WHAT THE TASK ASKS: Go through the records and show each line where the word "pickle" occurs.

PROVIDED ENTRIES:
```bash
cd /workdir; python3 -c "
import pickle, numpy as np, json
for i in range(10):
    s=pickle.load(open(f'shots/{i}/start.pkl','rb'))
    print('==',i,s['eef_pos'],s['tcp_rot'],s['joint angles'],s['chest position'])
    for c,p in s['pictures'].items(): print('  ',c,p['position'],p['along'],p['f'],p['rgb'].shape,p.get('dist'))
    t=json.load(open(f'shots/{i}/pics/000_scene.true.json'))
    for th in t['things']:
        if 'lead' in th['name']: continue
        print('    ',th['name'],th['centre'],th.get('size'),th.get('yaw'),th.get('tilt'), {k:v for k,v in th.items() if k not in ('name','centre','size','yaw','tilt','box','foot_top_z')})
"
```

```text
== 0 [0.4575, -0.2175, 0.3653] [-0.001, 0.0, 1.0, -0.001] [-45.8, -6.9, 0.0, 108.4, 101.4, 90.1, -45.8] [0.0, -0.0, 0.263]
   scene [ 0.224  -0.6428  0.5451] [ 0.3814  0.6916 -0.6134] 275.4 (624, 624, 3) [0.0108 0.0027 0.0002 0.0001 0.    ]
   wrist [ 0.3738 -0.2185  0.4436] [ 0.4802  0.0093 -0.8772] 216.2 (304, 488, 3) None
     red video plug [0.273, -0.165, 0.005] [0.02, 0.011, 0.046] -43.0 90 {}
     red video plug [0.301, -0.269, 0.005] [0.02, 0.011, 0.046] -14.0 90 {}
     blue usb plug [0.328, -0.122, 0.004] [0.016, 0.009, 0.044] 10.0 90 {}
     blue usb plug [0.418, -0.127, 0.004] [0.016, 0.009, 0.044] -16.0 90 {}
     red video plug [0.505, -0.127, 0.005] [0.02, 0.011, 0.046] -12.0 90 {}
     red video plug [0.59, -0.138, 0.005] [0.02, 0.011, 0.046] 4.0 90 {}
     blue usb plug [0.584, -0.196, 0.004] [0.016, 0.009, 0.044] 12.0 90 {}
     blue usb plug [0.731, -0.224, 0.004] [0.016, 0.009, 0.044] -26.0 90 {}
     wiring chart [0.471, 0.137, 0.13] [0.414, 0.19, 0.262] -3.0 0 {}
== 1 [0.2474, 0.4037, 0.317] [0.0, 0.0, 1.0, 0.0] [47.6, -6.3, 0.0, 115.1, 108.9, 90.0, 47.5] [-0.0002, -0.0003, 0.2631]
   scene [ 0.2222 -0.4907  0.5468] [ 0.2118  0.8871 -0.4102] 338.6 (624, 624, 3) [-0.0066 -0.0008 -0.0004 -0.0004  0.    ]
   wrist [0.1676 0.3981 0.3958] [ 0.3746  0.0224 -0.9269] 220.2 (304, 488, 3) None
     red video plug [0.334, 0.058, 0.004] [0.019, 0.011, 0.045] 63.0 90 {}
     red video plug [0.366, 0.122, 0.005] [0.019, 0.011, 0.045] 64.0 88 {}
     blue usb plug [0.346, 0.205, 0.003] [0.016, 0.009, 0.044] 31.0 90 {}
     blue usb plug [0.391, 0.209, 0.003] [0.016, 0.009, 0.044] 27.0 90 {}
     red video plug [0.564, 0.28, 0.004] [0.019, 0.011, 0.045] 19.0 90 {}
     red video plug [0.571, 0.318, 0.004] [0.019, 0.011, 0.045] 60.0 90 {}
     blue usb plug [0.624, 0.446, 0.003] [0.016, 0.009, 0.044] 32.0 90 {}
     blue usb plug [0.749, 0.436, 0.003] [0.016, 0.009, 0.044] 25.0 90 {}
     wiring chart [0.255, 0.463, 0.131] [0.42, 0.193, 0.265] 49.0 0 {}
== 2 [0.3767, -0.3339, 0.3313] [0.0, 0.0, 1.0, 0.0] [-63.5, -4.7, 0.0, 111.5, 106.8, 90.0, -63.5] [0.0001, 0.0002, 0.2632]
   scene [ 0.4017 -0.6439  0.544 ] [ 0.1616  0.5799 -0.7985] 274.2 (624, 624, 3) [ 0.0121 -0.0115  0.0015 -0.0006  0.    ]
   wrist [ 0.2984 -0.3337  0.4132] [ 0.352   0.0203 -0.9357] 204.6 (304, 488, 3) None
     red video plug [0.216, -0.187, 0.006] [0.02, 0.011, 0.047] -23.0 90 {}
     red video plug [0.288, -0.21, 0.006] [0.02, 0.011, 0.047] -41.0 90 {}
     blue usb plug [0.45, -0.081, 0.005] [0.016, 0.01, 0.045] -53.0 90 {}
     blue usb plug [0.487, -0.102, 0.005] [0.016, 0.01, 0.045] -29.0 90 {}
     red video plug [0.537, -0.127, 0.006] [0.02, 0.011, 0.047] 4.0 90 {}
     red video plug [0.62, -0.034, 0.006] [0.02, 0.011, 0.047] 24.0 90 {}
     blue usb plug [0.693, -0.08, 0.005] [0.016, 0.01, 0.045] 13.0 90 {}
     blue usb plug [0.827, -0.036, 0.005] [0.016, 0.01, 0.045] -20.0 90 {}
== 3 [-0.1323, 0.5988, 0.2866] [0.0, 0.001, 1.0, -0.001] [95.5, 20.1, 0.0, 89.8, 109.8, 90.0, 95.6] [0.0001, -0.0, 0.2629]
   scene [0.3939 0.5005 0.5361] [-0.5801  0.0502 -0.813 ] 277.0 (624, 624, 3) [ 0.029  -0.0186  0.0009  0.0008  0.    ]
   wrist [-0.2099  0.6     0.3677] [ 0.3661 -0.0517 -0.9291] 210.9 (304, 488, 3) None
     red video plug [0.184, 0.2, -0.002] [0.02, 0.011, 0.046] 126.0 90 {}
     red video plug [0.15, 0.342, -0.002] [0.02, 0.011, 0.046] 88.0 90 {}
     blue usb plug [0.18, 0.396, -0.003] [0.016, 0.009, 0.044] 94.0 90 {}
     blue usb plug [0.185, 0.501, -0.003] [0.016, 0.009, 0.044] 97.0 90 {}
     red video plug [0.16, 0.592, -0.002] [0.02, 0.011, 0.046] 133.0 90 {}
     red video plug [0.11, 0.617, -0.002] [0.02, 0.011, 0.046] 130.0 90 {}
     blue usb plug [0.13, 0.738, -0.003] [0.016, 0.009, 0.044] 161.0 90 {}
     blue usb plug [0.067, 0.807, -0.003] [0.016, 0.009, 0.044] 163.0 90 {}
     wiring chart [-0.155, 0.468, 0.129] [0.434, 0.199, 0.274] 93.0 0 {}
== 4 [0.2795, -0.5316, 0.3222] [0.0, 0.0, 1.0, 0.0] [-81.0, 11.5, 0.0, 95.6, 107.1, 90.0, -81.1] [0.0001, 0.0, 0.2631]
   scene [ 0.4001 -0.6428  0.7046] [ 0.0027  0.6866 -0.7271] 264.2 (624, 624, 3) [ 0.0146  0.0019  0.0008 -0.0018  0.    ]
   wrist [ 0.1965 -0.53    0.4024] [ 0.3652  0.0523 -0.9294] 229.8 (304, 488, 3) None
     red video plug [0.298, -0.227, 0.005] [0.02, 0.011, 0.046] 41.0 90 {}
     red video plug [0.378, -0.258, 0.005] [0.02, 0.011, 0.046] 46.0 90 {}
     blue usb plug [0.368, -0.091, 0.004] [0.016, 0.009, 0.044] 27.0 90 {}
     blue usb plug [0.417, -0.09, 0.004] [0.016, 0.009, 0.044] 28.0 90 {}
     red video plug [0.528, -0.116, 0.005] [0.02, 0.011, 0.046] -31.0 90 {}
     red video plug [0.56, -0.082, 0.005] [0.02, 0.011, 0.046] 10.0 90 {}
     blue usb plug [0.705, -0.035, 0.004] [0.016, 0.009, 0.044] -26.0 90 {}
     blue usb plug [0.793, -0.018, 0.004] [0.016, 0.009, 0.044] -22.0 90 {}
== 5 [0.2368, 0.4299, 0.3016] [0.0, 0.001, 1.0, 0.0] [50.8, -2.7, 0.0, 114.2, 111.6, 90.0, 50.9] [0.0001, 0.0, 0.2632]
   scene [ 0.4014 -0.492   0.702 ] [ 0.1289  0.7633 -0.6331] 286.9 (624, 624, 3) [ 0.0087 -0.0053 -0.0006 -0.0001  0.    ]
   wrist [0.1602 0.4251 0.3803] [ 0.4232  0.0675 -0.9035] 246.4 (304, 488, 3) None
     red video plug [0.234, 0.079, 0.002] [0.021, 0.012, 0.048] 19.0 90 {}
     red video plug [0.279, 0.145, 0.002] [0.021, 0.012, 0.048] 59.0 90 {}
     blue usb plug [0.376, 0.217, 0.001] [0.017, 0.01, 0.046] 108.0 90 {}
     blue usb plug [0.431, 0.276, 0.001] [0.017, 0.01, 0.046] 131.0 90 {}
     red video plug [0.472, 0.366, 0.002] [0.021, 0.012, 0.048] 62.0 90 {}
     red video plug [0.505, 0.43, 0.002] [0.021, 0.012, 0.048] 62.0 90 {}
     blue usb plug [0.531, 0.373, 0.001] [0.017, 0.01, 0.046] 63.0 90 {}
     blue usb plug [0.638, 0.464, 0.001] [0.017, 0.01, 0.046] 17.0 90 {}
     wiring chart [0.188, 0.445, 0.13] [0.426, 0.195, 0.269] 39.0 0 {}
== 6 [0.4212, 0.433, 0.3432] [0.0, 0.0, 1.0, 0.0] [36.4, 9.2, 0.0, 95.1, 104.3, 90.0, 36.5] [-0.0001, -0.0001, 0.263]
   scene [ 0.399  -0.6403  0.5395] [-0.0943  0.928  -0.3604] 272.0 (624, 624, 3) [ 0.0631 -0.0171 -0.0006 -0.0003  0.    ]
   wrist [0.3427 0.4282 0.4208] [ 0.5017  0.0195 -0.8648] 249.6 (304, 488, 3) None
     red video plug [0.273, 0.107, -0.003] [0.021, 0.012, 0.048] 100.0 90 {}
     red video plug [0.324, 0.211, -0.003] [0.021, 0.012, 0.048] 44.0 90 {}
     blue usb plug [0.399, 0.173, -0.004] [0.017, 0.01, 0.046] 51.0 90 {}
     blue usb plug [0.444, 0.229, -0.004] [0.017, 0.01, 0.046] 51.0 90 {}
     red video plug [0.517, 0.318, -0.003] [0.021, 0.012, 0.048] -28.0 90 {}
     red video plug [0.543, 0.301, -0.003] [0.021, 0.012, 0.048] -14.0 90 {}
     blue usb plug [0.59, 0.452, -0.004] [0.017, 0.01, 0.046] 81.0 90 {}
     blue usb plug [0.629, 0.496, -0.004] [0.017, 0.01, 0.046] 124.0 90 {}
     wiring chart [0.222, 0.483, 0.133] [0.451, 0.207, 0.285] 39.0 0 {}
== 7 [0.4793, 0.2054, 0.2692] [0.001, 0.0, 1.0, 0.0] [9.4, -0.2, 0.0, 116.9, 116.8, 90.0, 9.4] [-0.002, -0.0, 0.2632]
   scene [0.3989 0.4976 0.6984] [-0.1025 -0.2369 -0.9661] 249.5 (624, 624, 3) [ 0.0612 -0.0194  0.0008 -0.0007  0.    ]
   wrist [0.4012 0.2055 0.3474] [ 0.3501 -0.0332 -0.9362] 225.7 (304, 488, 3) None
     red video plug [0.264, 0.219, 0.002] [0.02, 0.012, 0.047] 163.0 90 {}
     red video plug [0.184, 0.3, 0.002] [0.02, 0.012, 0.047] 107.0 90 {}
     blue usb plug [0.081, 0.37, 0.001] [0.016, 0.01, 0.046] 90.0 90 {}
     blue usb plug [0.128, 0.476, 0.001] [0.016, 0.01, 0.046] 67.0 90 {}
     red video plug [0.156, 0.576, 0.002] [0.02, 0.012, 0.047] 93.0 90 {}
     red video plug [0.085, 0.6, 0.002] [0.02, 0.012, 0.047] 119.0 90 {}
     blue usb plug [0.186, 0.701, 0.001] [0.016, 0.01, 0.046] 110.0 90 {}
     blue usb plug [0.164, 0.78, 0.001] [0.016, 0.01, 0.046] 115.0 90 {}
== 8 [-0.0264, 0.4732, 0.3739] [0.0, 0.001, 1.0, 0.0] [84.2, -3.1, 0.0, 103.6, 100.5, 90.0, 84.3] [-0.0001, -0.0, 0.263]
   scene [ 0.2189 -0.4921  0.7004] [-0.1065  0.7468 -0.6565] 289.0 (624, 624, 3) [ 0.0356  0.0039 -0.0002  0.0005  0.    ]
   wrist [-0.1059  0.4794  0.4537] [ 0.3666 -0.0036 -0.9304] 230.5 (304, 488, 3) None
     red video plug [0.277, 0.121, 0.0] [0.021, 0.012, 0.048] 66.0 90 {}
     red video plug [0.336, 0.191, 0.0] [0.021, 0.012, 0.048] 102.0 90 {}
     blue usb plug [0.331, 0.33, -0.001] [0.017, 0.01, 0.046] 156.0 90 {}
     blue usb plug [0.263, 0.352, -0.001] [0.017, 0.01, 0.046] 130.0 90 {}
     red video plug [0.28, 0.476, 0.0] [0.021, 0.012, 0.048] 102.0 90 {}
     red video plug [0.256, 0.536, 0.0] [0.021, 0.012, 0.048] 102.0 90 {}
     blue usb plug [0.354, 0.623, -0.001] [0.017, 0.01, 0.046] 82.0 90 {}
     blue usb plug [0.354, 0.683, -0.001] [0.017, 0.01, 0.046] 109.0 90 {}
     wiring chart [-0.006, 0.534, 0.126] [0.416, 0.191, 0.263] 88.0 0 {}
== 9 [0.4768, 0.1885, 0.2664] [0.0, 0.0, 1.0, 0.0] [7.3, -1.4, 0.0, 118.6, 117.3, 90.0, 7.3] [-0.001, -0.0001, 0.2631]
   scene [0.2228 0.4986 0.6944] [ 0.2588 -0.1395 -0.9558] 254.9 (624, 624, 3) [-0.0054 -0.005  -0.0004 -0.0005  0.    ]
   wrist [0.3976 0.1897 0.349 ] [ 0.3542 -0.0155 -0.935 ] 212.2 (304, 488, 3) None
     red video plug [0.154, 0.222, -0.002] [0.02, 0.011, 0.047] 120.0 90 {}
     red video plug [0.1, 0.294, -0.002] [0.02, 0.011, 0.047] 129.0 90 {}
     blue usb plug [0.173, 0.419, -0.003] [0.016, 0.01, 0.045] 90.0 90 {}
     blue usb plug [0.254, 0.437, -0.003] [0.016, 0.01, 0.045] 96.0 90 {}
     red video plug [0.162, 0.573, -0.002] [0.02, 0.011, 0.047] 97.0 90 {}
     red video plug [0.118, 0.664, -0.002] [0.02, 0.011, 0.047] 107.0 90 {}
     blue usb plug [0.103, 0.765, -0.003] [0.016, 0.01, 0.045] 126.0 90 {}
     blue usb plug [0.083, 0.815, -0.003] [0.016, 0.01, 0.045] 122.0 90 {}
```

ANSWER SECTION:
import pickle, numpy as np, json
    s=pickle.load(open(f'shots/{i}/start.pkl','rb'))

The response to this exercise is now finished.